Tous les ans, lorsque venait la fin de septembre, les jeunes gens de métier, les fils d’artisans, se réunissaient en grand nombre à la Châtre, pour entreprendre le lointain pèlerinage de Saint-Michel-en-Mer. Au jour indiqué, le clergé de l’église paroissiale de Saint-Germain les conduisait processionnellement jusque sur la paroisse de Montgivray, près d’une ferme appelée la Varenne. Là, il bénissait une dernière fois l’intéressante caravane, et nos jeunes Miquelots, « saultans avecques leurs bourdons », comme dit Rabelais[2], se mettaient joyeusement en route. Lorsque les provisions dont on s’était pourvu à la partie venaient à faire défaut, ces pauvres enfants recouraient à la charité publique, et ils excellaient, dit-on, à la

  1. Ce manuscrit a été composé en 1679, par un M. Villebanois. — La chapelle de Notre-Dame de Vaudouan (Vallis Dianæ) est dédiée à la Vierge. Située sur la paroisse de Briantes, à cinq ou six kilomètres, au sud de la Châtre, cette chapelle est, après Sainte-Solange, le but du plus important pèlerinage du Berry. Sa célébrité était autrefois considérable. Il y a deux siècles à peine, en un temps de désastre public, la ville entière de Châteauroux s’achemina, pieds nus, le cierge au poing, criant miséricorde, vers cet humble sanctuaire. Enfin, un roi de France, Louis XIII, se voyant en danger de mort, envoya trois des plus brillants seigneurs de sa cour intercéder pour lui auprès de la Vierge des champs. (Voy. les différentes Histoires de Notre-Dame de Vaudouan, publiées à la Châtre, à Bourges et même à Paris.) — Le manuscrit Villebanois nous transmet les détails suivants sur l’une des restaurations dont fut autrefois l’objet l’image de Notre-Dame de Vaudouan.

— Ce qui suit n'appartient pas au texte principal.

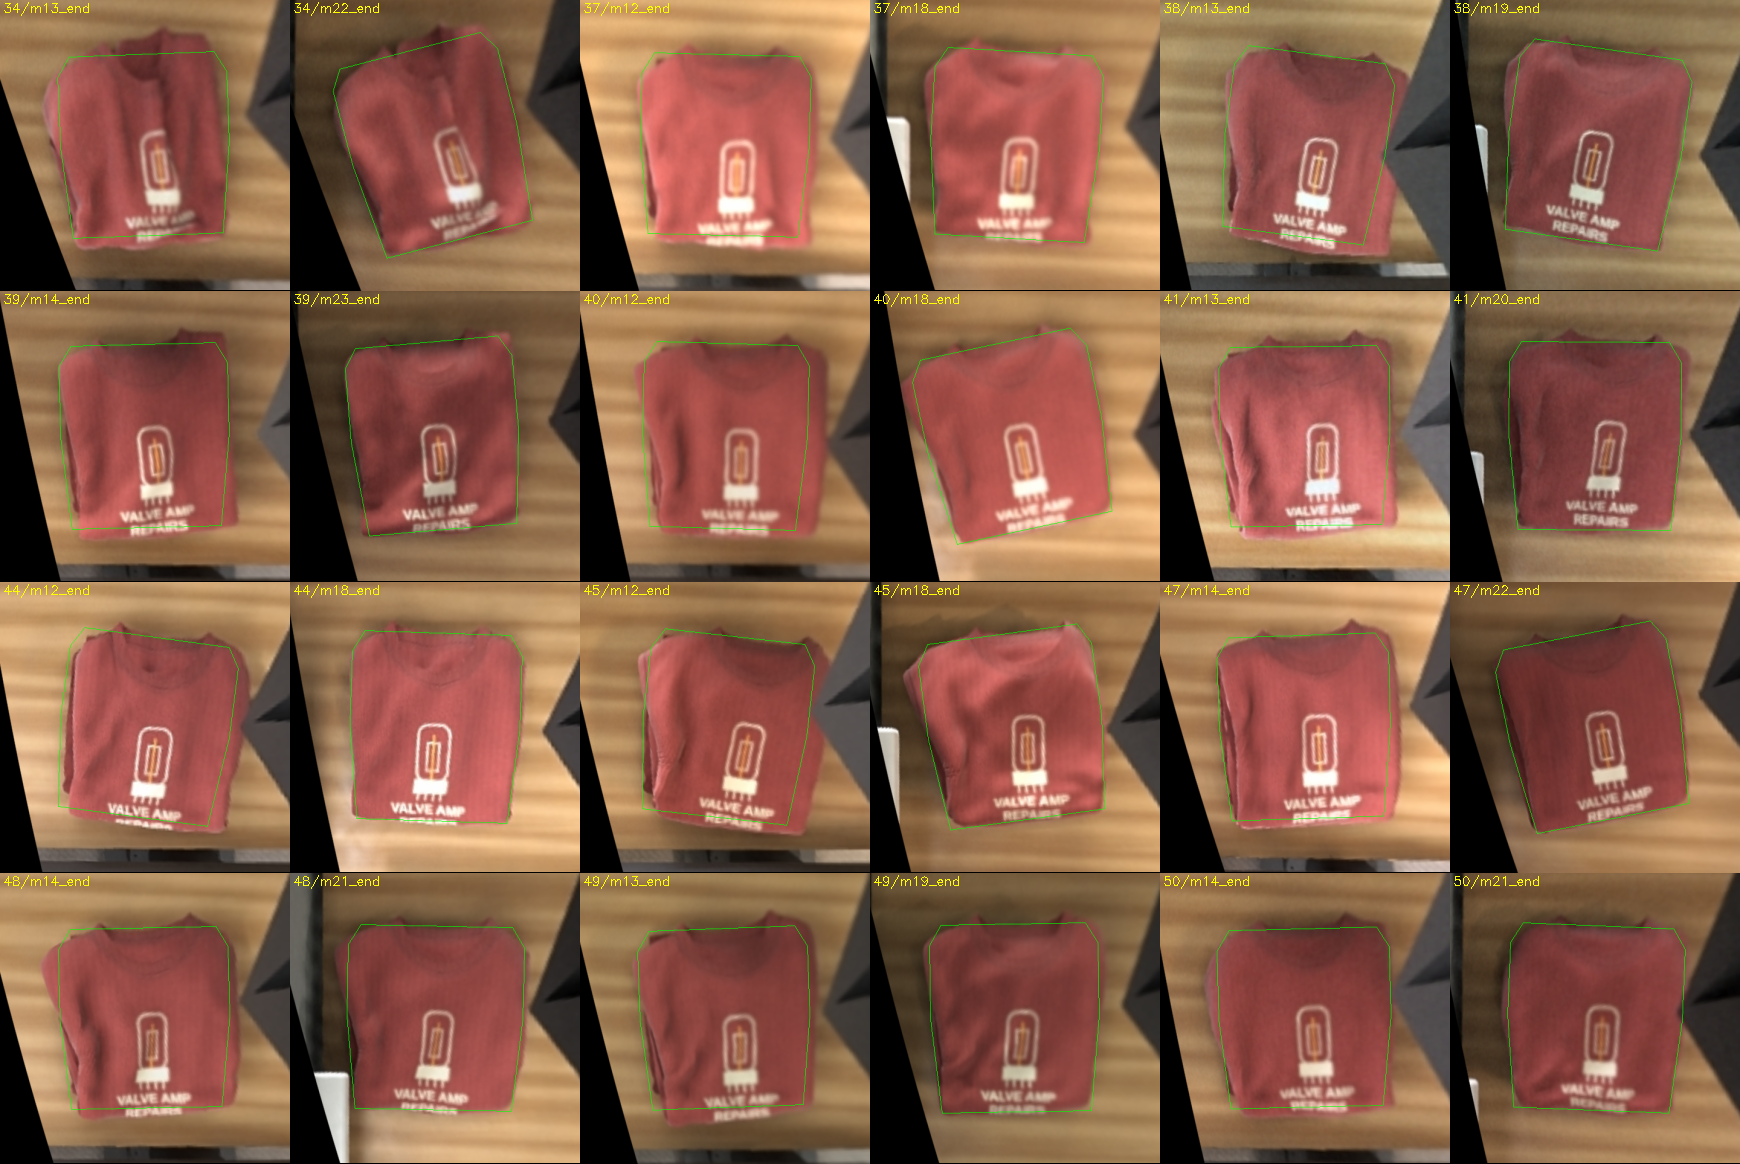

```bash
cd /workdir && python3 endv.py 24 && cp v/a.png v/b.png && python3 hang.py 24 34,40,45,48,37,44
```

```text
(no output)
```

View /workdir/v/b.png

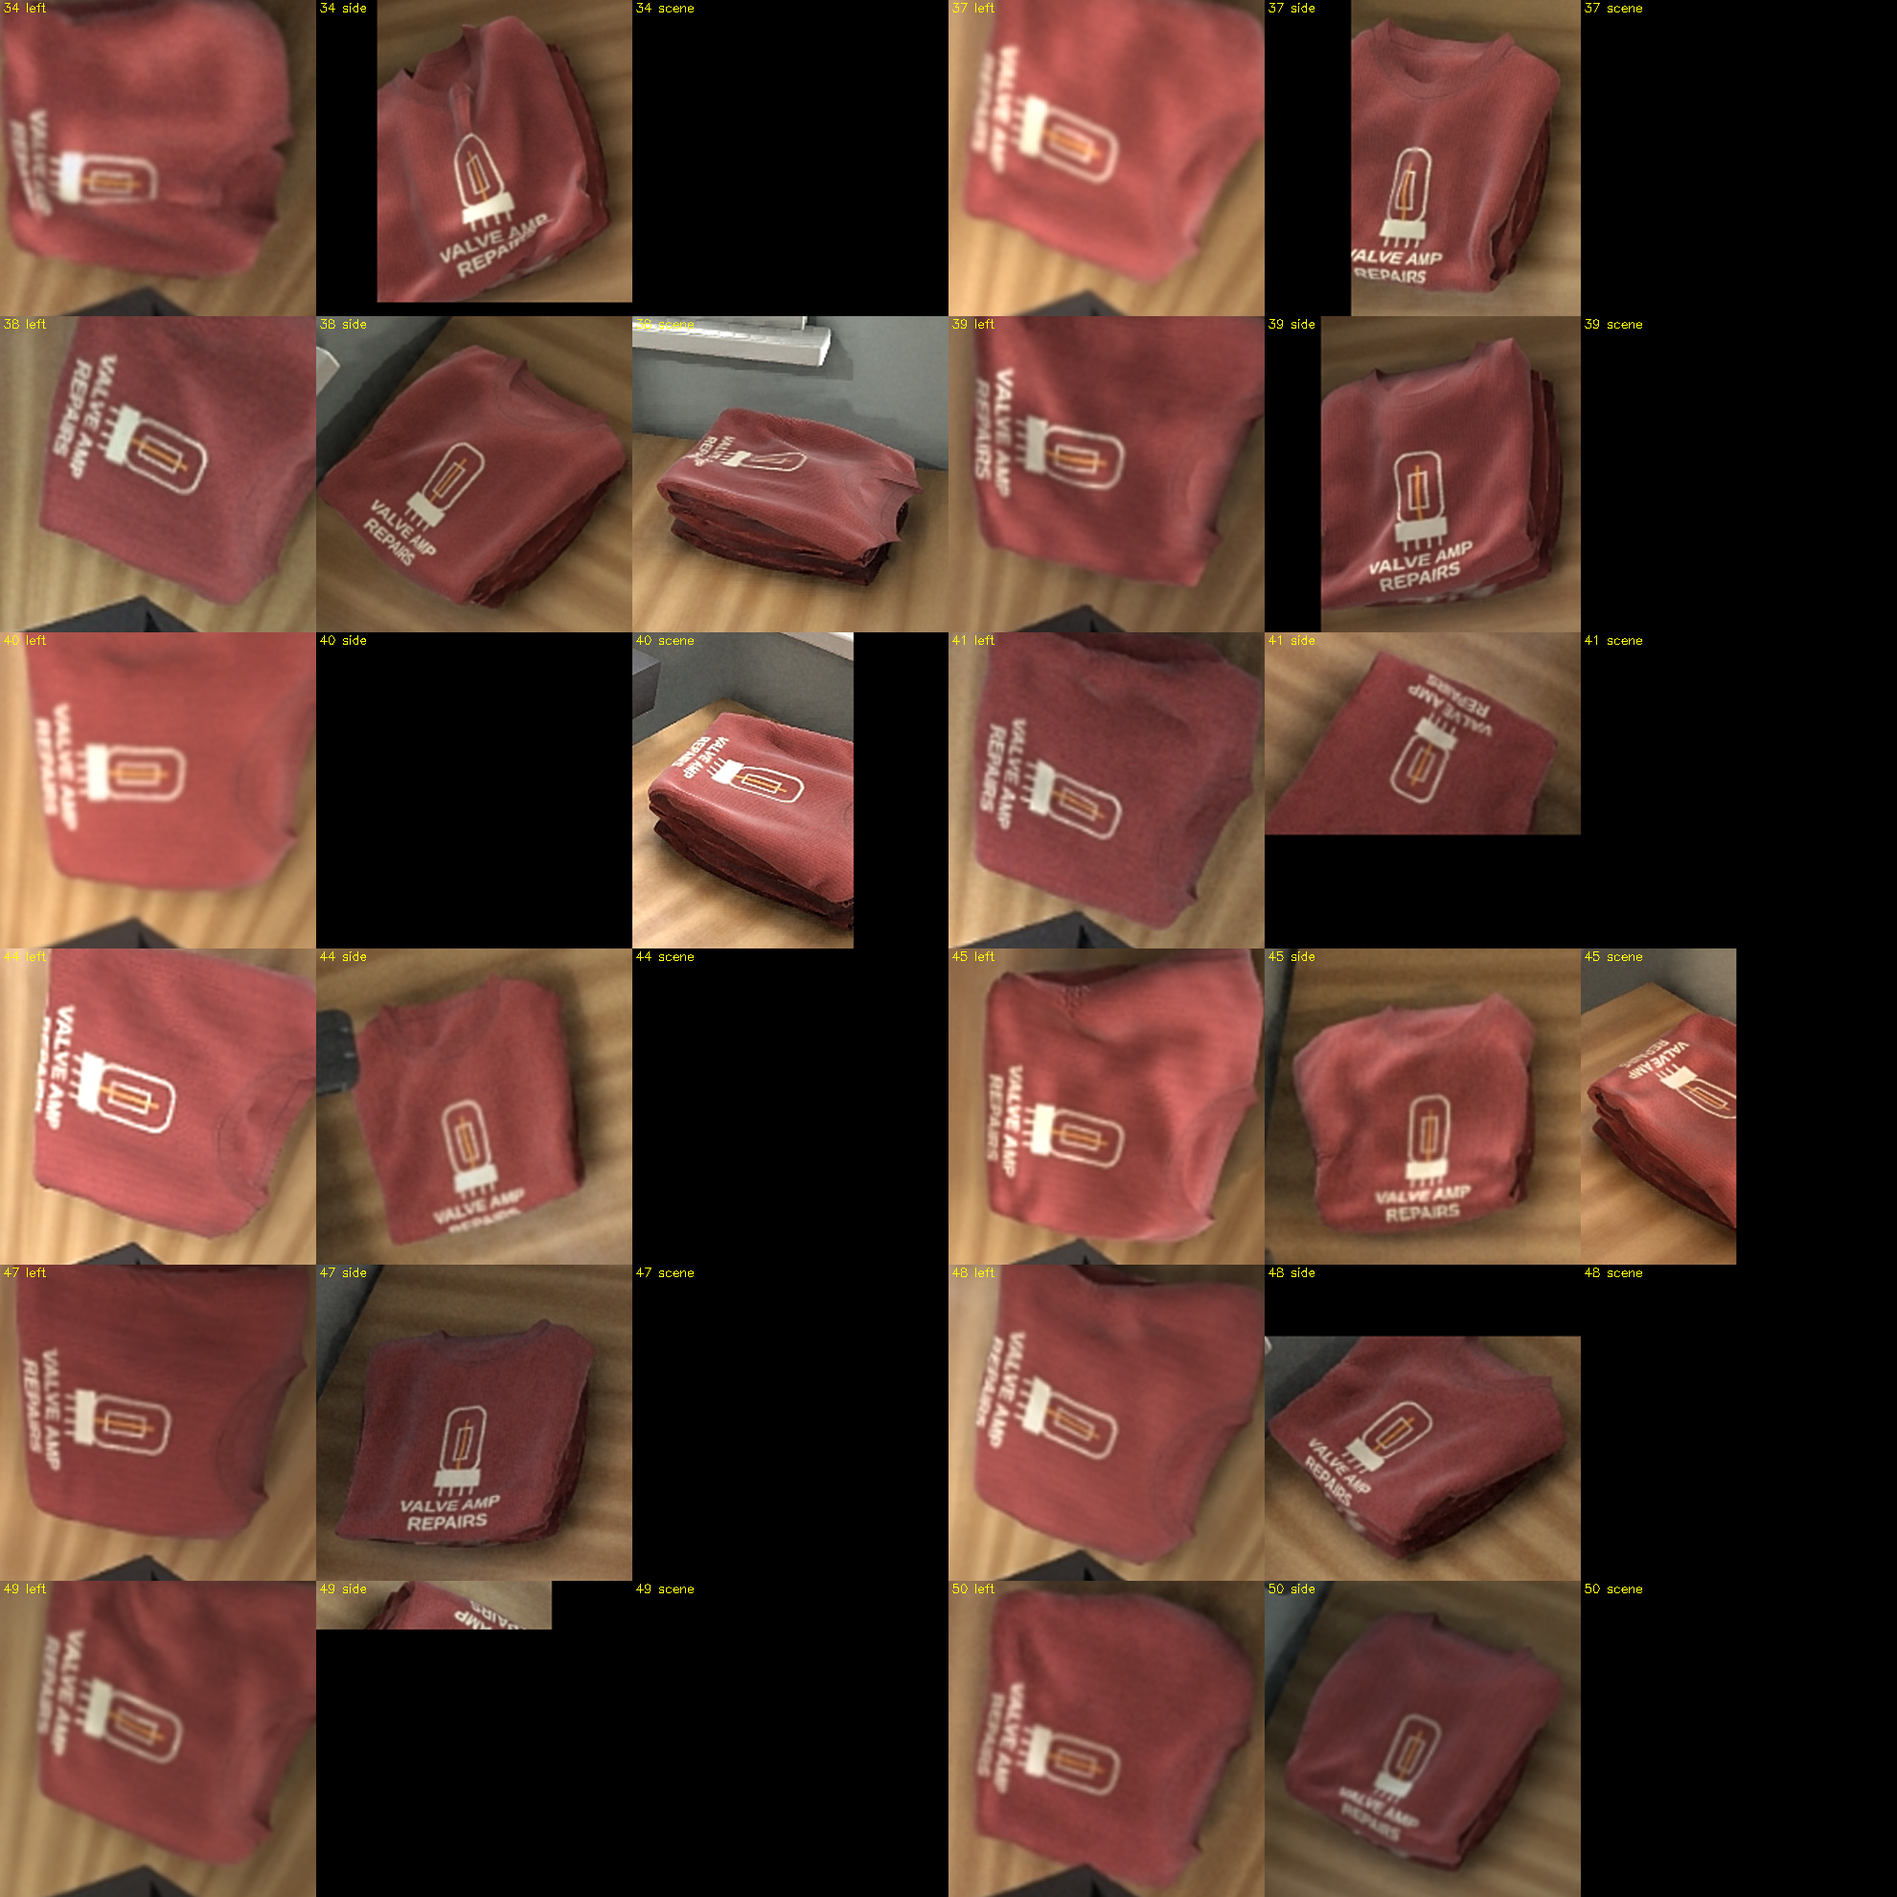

C’est, à notre sens, un curieux tableau des mœurs naïves du vieux temps. — En 1625, Louis Gillet, sculpteur et peintre habile de la ville de Troyes, en Champagne, se trouvant à la Châtre, on saisit avec empressement cette occasion pour faire repeindre la statue de la Vierge. Cette opération, à laquelle toute la ville prit le plus vif intérêt, eut lieu en la maison du nommé Sacrotaire, « sise sur la place du marché et, de présent (1679), possédée par maître Antoine Pajot, notaire royal. » Bertrand Gillet, marchand, frère du peintre et qui l’hébergeait, se chargea d’aller à Vaudouan querir l’image de Marie, et l’apporta à la Châtre dans une hotte. Après que Louis Gillet l’eut rajeunie, on l’orna de nouveaux atours, et « elle fut portée voir et vénérer, ajoute le vieux légendaire, par toutes les maisons principales dudit la Châtre, dévotement curieuses. »
  2. Gargantua, liv. I, ch : XXXVIII.